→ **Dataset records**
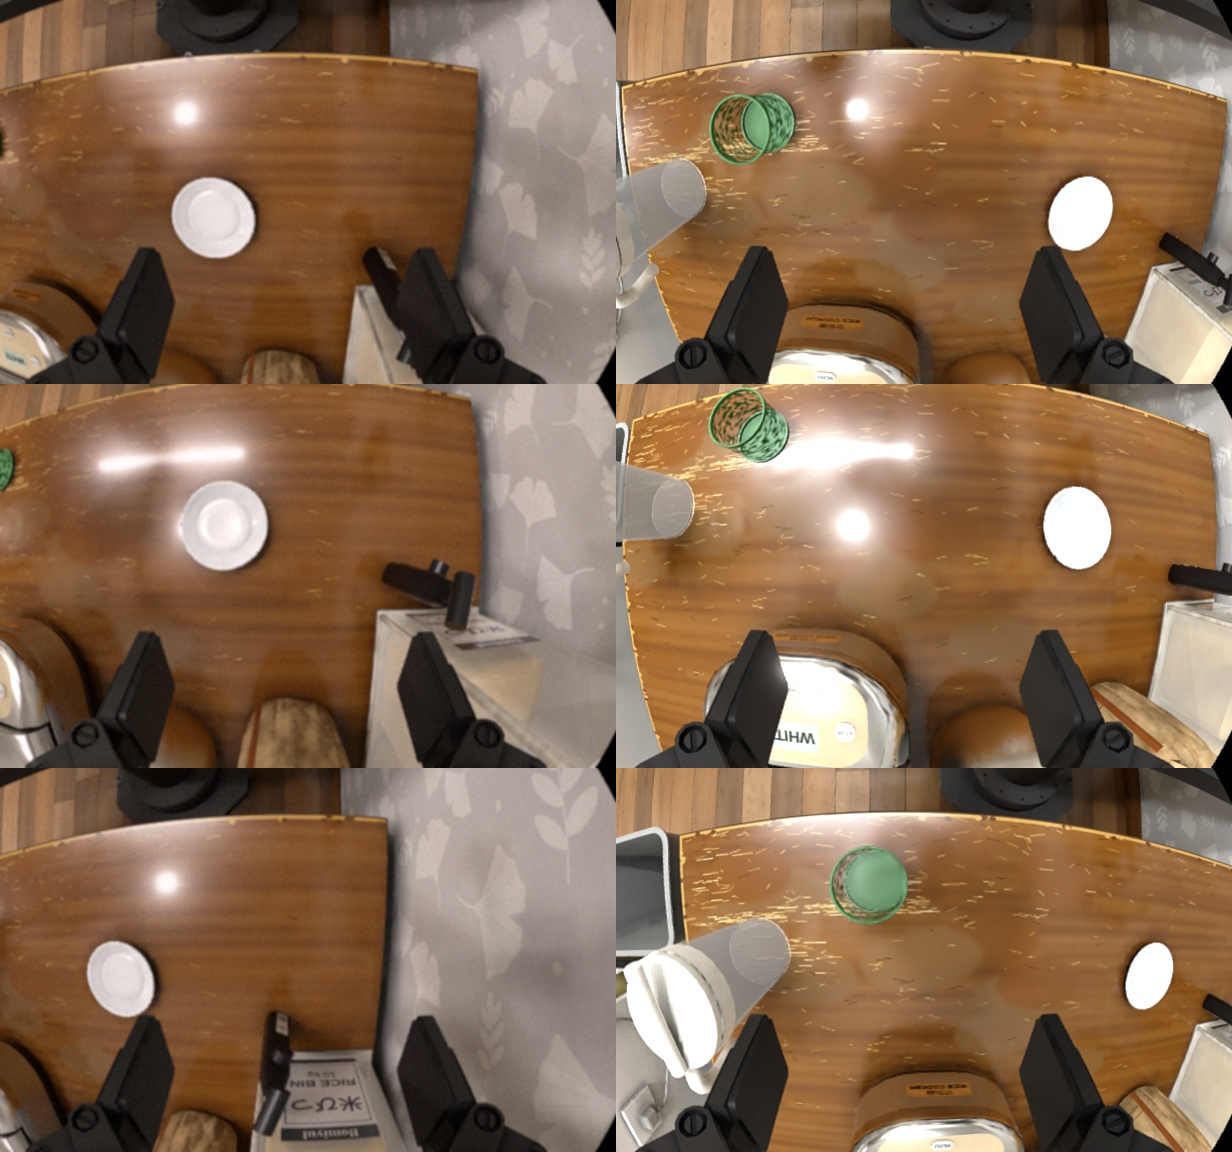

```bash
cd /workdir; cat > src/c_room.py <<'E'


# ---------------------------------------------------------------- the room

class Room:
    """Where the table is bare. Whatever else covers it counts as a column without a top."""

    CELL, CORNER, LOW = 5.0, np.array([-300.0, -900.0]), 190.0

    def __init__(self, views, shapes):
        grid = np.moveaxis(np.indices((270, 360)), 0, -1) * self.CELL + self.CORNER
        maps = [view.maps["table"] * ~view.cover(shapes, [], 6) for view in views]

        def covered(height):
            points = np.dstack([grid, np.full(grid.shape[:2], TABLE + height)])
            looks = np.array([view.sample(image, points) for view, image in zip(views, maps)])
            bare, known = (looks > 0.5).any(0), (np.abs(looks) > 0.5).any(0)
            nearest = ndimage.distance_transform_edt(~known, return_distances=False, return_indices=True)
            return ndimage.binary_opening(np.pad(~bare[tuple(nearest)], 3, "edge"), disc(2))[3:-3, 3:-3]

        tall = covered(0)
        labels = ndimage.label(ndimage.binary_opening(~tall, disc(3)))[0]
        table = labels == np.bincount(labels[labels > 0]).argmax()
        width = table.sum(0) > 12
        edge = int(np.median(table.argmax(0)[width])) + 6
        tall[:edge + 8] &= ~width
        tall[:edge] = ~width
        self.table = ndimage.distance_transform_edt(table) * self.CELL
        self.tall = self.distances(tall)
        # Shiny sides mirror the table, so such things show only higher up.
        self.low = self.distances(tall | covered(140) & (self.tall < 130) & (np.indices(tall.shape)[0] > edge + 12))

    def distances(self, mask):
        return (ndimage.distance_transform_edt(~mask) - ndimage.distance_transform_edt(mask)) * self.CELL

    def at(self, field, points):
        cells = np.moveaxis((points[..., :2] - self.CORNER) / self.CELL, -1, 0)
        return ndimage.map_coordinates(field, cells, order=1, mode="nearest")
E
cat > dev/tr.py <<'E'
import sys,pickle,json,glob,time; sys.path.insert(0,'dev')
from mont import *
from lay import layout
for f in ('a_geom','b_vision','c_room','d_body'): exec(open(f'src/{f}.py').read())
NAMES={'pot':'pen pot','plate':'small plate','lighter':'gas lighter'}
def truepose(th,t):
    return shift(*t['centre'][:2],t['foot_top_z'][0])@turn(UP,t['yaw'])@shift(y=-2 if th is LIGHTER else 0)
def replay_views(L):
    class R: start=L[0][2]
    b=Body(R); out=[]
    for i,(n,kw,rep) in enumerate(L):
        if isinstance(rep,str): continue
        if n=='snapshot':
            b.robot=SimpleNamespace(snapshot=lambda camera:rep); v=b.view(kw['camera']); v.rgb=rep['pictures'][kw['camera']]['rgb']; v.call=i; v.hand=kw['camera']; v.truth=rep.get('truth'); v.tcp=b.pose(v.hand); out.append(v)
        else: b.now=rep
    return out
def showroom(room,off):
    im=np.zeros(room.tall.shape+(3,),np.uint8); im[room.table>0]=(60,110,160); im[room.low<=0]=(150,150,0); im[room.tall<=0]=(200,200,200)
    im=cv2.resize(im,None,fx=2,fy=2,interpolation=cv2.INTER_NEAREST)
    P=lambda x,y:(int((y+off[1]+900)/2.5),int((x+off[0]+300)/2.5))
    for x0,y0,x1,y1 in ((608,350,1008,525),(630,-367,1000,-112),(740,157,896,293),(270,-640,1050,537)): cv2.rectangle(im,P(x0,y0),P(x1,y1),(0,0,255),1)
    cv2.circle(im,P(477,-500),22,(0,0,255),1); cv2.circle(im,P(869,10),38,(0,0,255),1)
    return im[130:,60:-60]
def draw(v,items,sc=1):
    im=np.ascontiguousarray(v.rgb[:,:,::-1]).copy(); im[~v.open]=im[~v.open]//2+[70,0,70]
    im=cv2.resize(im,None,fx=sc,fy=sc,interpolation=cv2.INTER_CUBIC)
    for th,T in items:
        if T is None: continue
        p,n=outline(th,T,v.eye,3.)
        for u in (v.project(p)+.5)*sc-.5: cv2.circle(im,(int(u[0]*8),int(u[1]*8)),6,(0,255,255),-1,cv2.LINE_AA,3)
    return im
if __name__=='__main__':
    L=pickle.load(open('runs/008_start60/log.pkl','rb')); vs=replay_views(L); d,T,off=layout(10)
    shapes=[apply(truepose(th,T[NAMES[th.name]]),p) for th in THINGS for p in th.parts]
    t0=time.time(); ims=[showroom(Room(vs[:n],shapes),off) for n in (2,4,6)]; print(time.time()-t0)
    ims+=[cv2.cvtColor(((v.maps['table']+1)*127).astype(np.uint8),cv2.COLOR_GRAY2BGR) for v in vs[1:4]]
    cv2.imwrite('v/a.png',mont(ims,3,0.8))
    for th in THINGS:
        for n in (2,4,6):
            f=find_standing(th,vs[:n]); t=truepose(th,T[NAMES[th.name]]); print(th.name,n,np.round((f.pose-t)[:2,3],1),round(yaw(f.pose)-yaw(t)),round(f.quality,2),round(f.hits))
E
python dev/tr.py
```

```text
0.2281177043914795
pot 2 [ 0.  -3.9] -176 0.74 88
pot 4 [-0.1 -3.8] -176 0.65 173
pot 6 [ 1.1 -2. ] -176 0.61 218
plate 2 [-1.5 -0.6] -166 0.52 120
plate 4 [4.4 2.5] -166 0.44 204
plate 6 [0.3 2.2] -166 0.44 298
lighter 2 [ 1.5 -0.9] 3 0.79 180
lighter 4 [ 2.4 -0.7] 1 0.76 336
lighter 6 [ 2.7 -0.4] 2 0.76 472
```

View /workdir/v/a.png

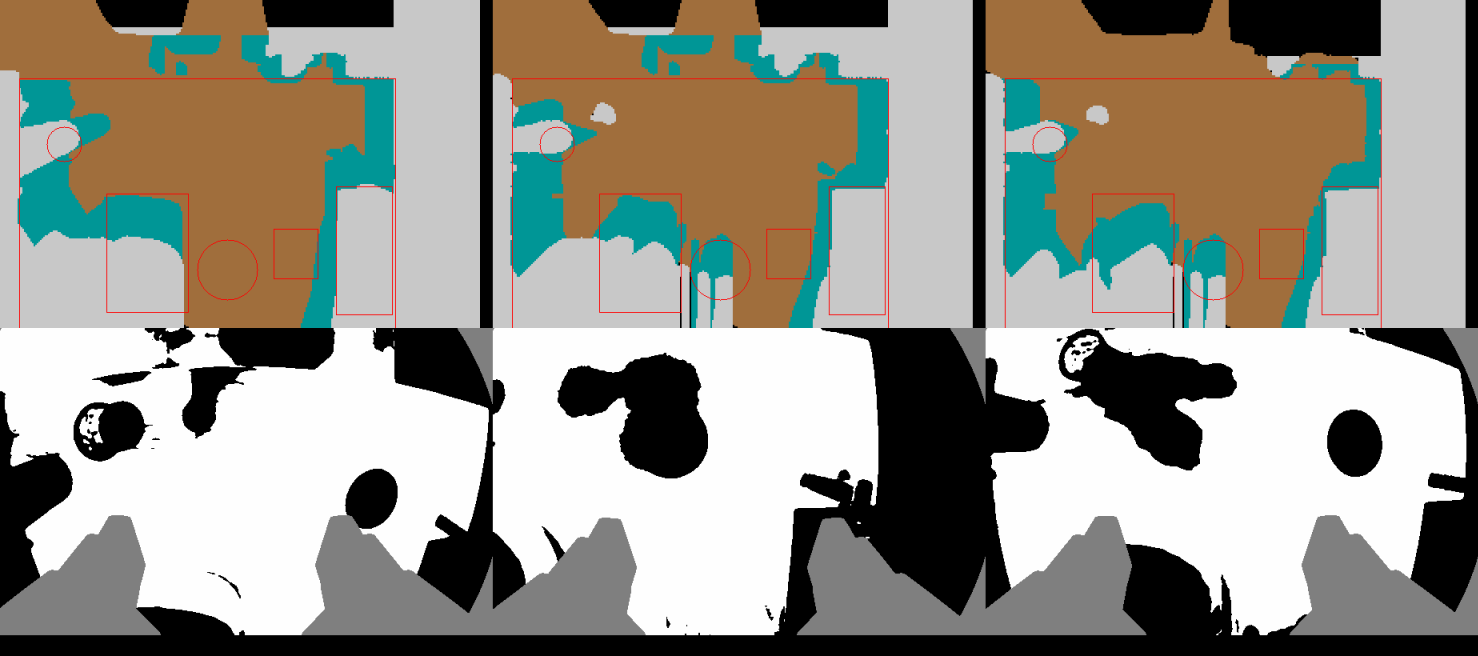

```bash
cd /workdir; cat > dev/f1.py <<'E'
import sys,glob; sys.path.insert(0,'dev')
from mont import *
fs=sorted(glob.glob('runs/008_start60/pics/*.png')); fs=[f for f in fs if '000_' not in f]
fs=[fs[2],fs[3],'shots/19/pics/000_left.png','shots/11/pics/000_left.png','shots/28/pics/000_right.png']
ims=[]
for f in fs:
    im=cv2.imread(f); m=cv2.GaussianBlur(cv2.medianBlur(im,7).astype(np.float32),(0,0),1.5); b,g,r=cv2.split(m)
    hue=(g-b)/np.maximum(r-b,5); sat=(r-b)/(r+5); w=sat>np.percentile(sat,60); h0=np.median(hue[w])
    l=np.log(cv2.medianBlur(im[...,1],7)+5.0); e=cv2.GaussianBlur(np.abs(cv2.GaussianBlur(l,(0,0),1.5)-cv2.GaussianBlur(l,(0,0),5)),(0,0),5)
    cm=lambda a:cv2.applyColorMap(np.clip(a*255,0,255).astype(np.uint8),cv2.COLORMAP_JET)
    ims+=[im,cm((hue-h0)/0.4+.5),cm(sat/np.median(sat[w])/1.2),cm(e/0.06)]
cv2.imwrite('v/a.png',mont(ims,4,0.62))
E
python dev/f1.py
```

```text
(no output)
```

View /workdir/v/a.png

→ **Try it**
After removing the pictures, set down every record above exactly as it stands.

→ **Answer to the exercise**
```bash
cd /workdir; cat > src/c_room.py <<'E'


# ---------------------------------------------------------------- the room

class Room:
    """Where the table is bare. Whatever else covers it counts as a column without a top."""

    CELL, CORNER, LOW = 5.0, np.array([-300.0, -900.0]), 190.0

    def __init__(self, views, shapes):
        grid = np.moveaxis(np.indices((270, 360)), 0, -1) * self.CELL + self.CORNER
        maps = [view.maps["table"] * ~view.cover(shapes, [], 6) for view in views]

        def covered(height):
            points = np.dstack([grid, np.full(grid.shape[:2], TABLE + height)])
            looks = np.array([view.sample(image, points) for view, image in zip(views, maps)])
            bare, known = (looks > 0.5).any(0), (np.abs(looks) > 0.5).any(0)
            nearest = ndimage.distance_transform_edt(~known, return_distances=False, return_indices=True)
            return ndimage.binary_opening(np.pad(~bare[tuple(nearest)], 3, "edge"), disc(2))[3:-3, 3:-3]

        tall = covered(0)
        labels = ndimage.label(ndimage.binary_opening(~tall, disc(3)))[0]
        table = labels == np.bincount(labels[labels > 0]).argmax()
        width = table.sum(0) > 12
        edge = int(np.median(table.argmax(0)[width])) + 6
        tall[:edge + 8] &= ~width
        tall[:edge] = ~width
        self.table = ndimage.distance_transform_edt(table) * self.CELL
        self.tall = self.distances(tall)
        # Shiny sides mirror the table, so such things show only higher up.
        self.low = self.distances(tall | covered(140) & (self.tall < 130) & (np.indices(tall.shape)[0] > edge + 12))

    def distances(self, mask):
        return (ndimage.distance_transform_edt(~mask) - ndimage.distance_transform_edt(mask)) * self.CELL

    def at(self, field, points):
        cells = np.moveaxis((points[..., :2] - self.CORNER) / self.CELL, -1, 0)
        return ndimage.map_coordinates(field, cells, order=1, mode="nearest")
E
cat > dev/tr.py <<'E'
import sys,pickle,json,glob,time; sys.path.insert(0,'dev')
from mont import *
from lay import layout
for f in ('a_geom','b_vision','c_room','d_body'): exec(open(f'src/{f}.py').read())
NAMES={'pot':'pen pot','plate':'small plate','lighter':'gas lighter'}
def truepose(th,t):
    return shift(*t['centre'][:2],t['foot_top_z'][0])@turn(UP,t['yaw'])@shift(y=-2 if th is LIGHTER else 0)
def replay_views(L):
    class R: start=L[0][2]
    b=Body(R); out=[]
    for i,(n,kw,rep) in enumerate(L):
        if isinstance(rep,str): continue
        if n=='snapshot':
            b.robot=SimpleNamespace(snapshot=lambda camera:rep); v=b.view(kw['camera']); v.rgb=rep['pictures'][kw['camera']]['rgb']; v.call=i; v.hand=kw['camera']; v.truth=rep.get('truth'); v.tcp=b.pose(v.hand); out.append(v)
        else: b.now=rep
    return out
def showroom(room,off):
    im=np.zeros(room.tall.shape+(3,),np.uint8); im[room.table>0]=(60,110,160); im[room.low<=0]=(150,150,0); im[room.tall<=0]=(200,200,200)
    im=cv2.resize(im,None,fx=2,fy=2,interpolation=cv2.INTER_NEAREST)
    P=lambda x,y:(int((y+off[1]+900)/2.5),int((x+off[0]+300)/2.5))
    for x0,y0,x1,y1 in ((608,350,1008,525),(630,-367,1000,-112),(740,157,896,293),(270,-640,1050,537)): cv2.rectangle(im,P(x0,y0),P(x1,y1),(0,0,255),1)
    cv2.circle(im,P(477,-500),22,(0,0,255),1); cv2.circle(im,P(869,10),38,(0,0,255),1)
    return im[130:,60:-60]
def draw(v,items,sc=1):
    im=np.ascontiguousarray(v.rgb[:,:,::-1]).copy(); im[~v.open]=im[~v.open]//2+[70,0,70]
    im=cv2.resize(im,None,fx=sc,fy=sc,interpolation=cv2.INTER_CUBIC)
    for th,T in items:
        if T is None: continue
        p,n=outline(th,T,v.eye,3.)
        for u in (v.project(p)+.5)*sc-.5: cv2.circle(im,(int(u[0]*8),int(u[1]*8)),6,(0,255,255),-1,cv2.LINE_AA,3)
    return im
if __name__=='__main__':
    L=pickle.load(open('runs/008_start60/log.pkl','rb')); vs=replay_views(L); d,T,off=layout(10)
    shapes=[apply(truepose(th,T[NAMES[th.name]]),p) for th in THINGS for p in th.parts]
    t0=time.time(); ims=[showroom(Room(vs[:n],shapes),off) for n in (2,4,6)]; print(time.time()-t0)
    ims+=[cv2.cvtColor(((v.maps['table']+1)*127).astype(np.uint8),cv2.COLOR_GRAY2BGR) for v in vs[1:4]]
    cv2.imwrite('v/a.png',mont(ims,3,0.8))
    for th in THINGS:
        for n in (2,4,6):
            f=find_standing(th,vs[:n]); t=truepose(th,T[NAMES[th.name]]); print(th.name,n,np.round((f.pose-t)[:2,3],1),round(yaw(f.pose)-yaw(t)),round(f.quality,2),round(f.hits))
E
python dev/tr.py
```

```text
0.2281177043914795
pot 2 [ 0.  -3.9] -176 0.74 88
pot 4 [-0.1 -3.8] -176 0.65 173
pot 6 [ 1.1 -2. ] -176 0.61 218
plate 2 [-1.5 -0.6] -166 0.52 120
plate 4 [4.4 2.5] -166 0.44 204
plate 6 [0.3 2.2] -166 0.44 298
lighter 2 [ 1.5 -0.9] 3 0.79 180
lighter 4 [ 2.4 -0.7] 1 0.76 336
lighter 6 [ 2.7 -0.4] 2 0.76 472
```

View /workdir/v/a.png


```bash
cd /workdir; cat > dev/f1.py <<'E'
import sys,glob; sys.path.insert(0,'dev')
from mont import *
fs=sorted(glob.glob('runs/008_start60/pics/*.png')); fs=[f for f in fs if '000_' not in f]
fs=[fs[2],fs[3],'shots/19/pics/000_left.png','shots/11/pics/000_left.png','shots/28/pics/000_right.png']
ims=[]
for f in fs:
    im=cv2.imread(f); m=cv2.GaussianBlur(cv2.medianBlur(im,7).astype(np.float32),(0,0),1.5); b,g,r=cv2.split(m)
    hue=(g-b)/np.maximum(r-b,5); sat=(r-b)/(r+5); w=sat>np.percentile(sat,60); h0=np.median(hue[w])
    l=np.log(cv2.medianBlur(im[...,1],7)+5.0); e=cv2.GaussianBlur(np.abs(cv2.GaussianBlur(l,(0,0),1.5)-cv2.GaussianBlur(l,(0,0),5)),(0,0),5)
    cm=lambda a:cv2.applyColorMap(np.clip(a*255,0,255).astype(np.uint8),cv2.COLORMAP_JET)
    ims+=[im,cm((hue-h0)/0.4+.5),cm(sat/np.median(sat[w])/1.2),cm(e/0.06)]
cv2.imwrite('v/a.png',mont(ims,4,0.62))
E
python dev/f1.py
```

```text
(no output)
```

View /workdir/v/a.png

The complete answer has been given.